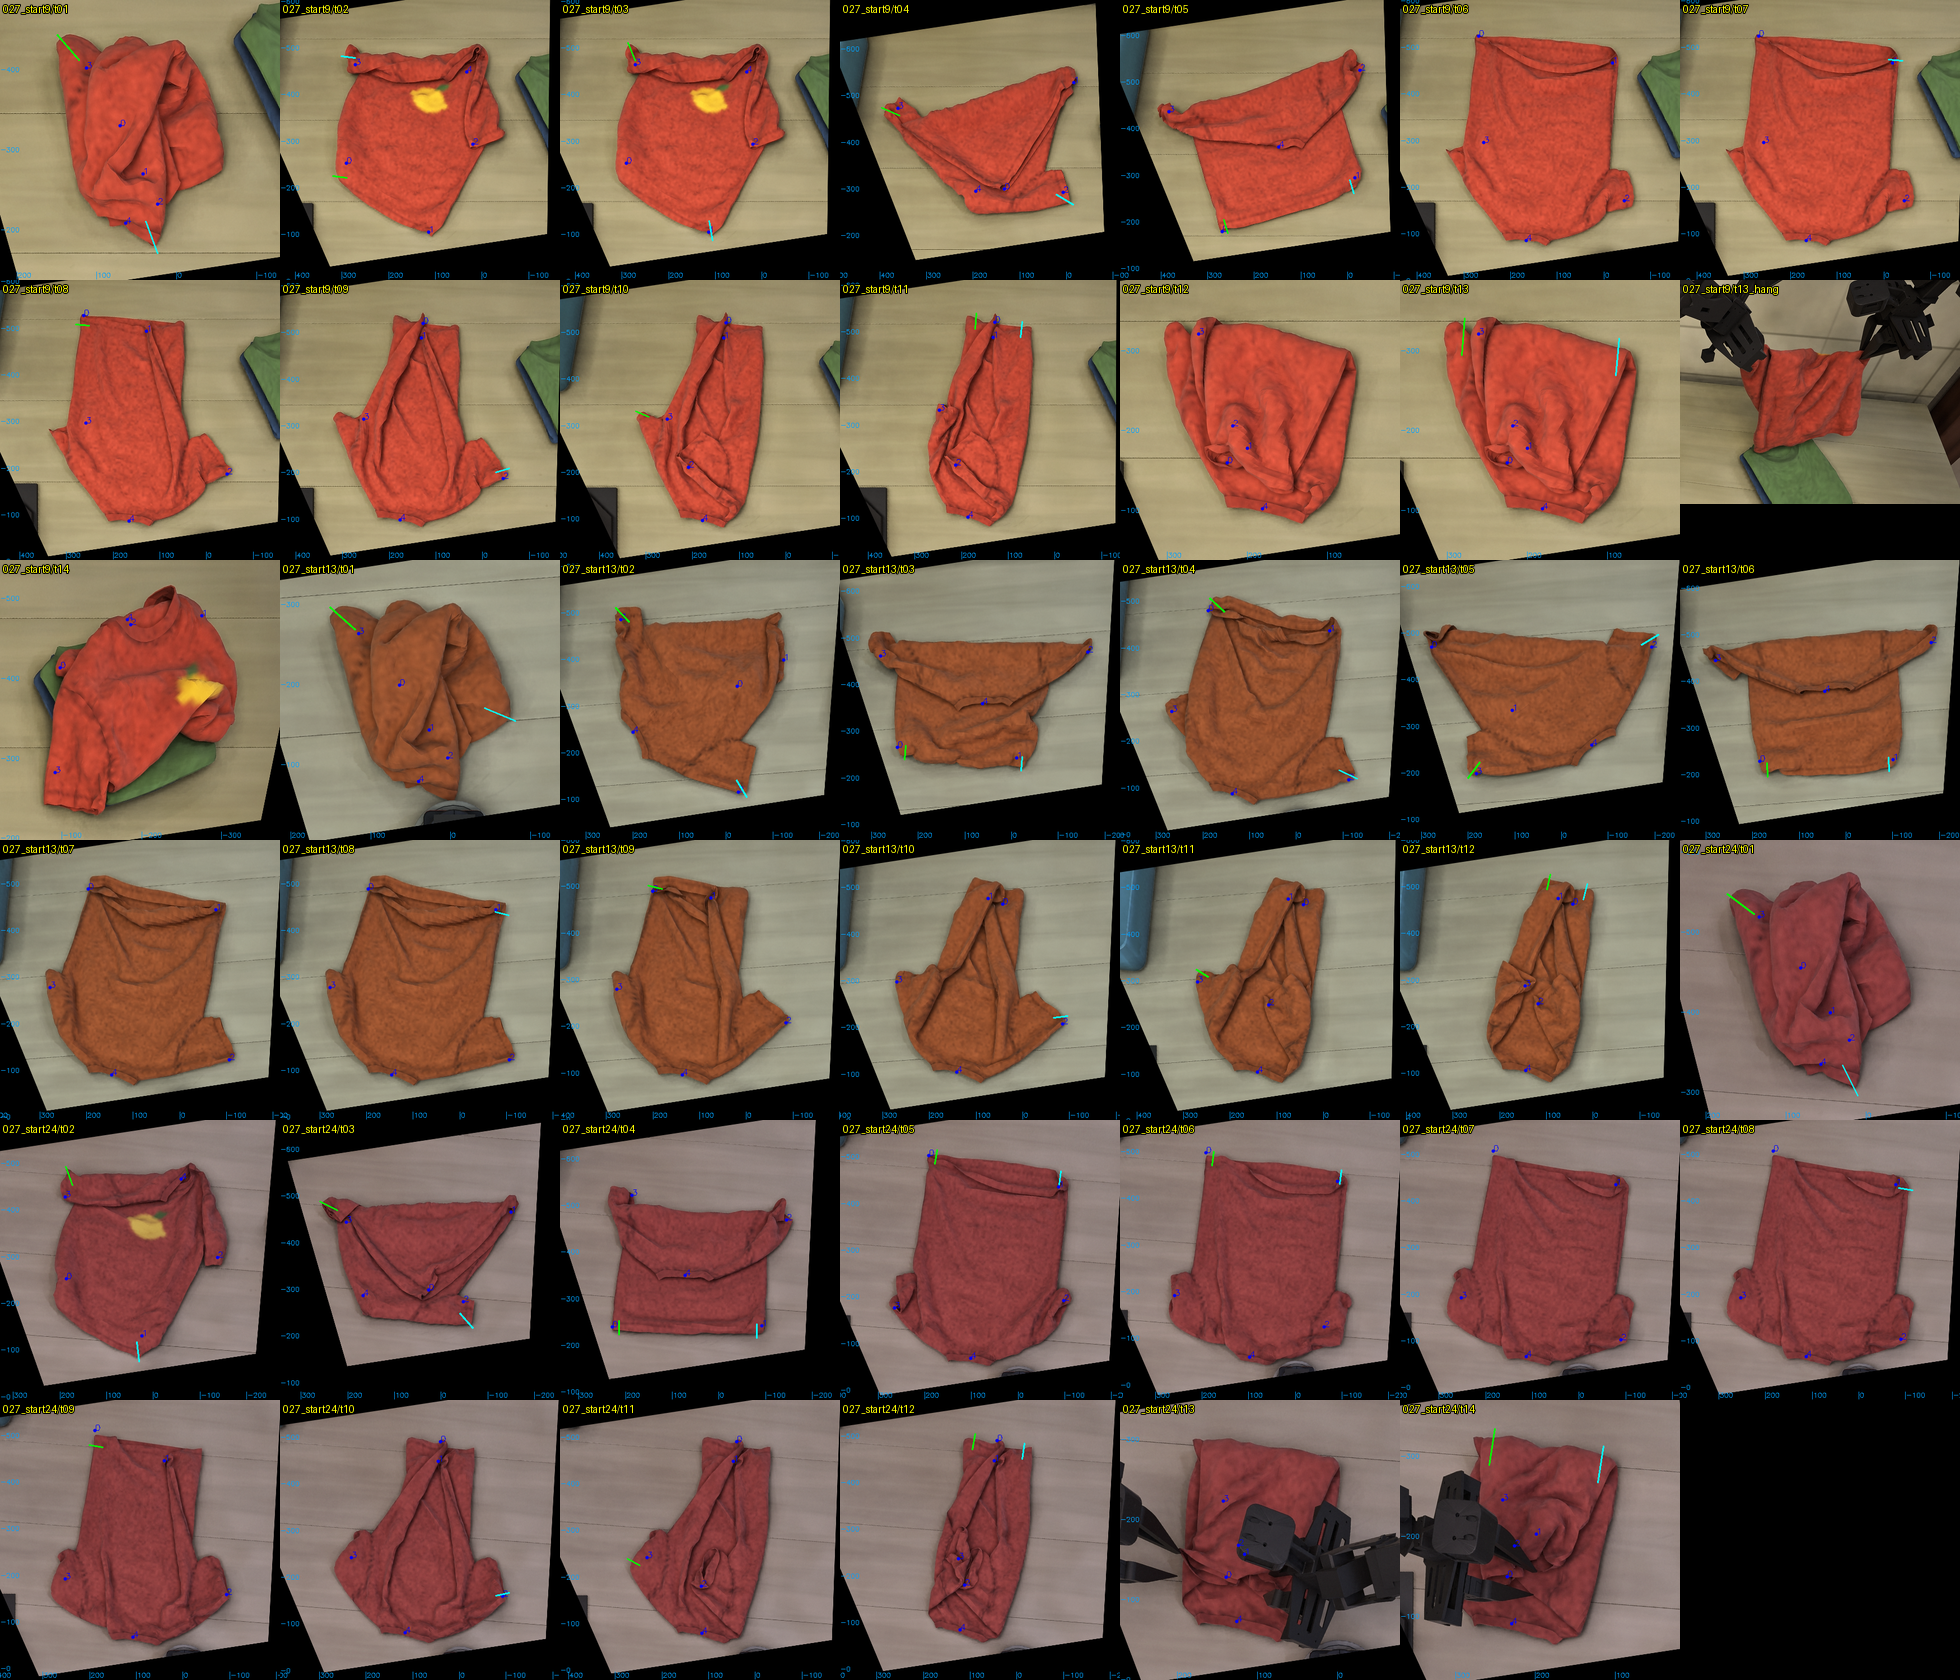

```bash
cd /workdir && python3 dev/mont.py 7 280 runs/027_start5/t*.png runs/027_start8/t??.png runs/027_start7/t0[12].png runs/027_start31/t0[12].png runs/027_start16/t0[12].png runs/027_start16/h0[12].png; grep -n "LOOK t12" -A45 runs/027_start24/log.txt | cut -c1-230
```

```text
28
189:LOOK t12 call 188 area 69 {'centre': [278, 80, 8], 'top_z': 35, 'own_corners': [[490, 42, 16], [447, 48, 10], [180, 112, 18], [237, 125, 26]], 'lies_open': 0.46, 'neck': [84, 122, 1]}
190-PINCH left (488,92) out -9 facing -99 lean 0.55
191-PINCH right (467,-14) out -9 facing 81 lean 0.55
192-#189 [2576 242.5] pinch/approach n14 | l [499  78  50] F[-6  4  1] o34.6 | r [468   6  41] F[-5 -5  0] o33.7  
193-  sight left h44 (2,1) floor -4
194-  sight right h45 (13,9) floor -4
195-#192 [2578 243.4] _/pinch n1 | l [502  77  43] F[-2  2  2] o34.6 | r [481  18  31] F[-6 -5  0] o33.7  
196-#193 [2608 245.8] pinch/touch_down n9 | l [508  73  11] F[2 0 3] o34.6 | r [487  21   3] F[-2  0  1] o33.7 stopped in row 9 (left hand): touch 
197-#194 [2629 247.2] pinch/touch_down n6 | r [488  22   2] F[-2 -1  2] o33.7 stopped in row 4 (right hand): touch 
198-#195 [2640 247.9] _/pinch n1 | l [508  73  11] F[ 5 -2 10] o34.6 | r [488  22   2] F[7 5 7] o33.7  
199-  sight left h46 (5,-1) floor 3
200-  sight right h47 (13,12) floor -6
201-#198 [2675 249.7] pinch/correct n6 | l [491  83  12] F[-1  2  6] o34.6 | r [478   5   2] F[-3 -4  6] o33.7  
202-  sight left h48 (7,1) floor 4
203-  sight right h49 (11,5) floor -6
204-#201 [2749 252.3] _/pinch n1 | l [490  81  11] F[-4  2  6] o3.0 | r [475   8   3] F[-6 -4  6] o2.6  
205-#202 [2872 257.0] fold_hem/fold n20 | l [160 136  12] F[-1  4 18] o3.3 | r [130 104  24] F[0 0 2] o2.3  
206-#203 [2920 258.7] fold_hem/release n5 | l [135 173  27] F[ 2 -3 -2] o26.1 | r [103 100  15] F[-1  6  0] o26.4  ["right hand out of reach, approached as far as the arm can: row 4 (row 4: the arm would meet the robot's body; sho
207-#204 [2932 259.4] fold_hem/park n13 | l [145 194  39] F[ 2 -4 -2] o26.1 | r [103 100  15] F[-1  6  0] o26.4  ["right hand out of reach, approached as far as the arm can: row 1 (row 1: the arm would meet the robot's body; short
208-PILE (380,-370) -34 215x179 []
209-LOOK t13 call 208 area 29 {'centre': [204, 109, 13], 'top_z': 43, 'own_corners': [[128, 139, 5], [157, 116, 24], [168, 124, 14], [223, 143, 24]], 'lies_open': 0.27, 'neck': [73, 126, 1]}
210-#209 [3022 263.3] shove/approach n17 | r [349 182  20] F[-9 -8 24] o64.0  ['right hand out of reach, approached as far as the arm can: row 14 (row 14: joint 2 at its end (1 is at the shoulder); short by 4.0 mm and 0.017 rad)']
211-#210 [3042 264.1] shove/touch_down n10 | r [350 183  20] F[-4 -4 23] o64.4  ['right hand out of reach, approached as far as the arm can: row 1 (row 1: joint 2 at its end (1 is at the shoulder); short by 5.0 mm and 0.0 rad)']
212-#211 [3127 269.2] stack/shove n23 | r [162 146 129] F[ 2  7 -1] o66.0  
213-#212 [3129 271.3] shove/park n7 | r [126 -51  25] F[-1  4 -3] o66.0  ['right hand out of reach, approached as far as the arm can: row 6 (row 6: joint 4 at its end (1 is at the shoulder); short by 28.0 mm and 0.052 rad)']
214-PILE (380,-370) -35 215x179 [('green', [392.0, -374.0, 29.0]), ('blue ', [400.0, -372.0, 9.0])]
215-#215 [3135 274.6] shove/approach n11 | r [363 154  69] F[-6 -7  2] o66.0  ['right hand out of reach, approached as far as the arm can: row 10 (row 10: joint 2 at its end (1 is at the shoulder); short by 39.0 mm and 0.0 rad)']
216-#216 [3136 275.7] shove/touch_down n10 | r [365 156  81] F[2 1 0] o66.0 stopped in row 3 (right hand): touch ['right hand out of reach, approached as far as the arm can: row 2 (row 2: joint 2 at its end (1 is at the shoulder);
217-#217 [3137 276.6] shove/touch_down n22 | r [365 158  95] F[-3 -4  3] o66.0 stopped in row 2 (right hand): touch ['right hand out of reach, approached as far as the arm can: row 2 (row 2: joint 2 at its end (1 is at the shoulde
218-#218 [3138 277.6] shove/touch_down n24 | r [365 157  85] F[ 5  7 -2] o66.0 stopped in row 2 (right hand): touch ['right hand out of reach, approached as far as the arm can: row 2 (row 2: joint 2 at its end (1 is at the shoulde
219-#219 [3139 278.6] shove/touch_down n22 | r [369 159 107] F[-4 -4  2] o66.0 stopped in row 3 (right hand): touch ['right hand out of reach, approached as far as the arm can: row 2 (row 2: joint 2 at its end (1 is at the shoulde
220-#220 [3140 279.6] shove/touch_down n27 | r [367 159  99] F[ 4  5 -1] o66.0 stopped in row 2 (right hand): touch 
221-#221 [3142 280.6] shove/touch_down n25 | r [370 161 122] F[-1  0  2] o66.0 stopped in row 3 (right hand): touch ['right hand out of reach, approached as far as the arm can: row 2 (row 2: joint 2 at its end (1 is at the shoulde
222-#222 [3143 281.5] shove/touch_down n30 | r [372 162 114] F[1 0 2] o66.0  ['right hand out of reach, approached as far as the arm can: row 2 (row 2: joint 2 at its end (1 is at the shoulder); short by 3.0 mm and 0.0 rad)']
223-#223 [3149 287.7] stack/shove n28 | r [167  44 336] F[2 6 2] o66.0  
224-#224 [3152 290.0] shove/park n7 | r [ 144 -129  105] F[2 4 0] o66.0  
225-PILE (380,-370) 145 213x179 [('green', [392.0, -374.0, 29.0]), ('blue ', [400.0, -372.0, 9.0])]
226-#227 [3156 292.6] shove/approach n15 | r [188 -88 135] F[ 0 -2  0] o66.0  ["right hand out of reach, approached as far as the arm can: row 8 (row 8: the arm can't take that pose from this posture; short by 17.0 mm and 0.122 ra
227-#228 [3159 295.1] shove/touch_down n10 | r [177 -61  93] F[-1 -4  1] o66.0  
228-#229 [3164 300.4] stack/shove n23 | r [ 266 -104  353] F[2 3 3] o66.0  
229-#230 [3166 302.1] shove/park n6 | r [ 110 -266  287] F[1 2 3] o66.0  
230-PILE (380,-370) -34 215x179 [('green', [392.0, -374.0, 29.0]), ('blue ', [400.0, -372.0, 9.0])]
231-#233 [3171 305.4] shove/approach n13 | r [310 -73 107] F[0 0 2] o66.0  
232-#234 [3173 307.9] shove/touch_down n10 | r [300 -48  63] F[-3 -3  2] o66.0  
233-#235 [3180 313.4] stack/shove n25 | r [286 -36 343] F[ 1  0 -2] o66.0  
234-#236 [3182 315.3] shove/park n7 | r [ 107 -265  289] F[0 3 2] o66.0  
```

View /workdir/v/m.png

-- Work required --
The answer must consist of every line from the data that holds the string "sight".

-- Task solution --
193-  sight left h44 (2,1) floor -4
194-  sight right h45 (13,9) floor -4
199-  sight left h46 (5,-1) floor 3
200-  sight right h47 (13,12) floor -6
202-  sight left h48 (7,1) floor 4
203-  sight right h49 (11,5) floor -6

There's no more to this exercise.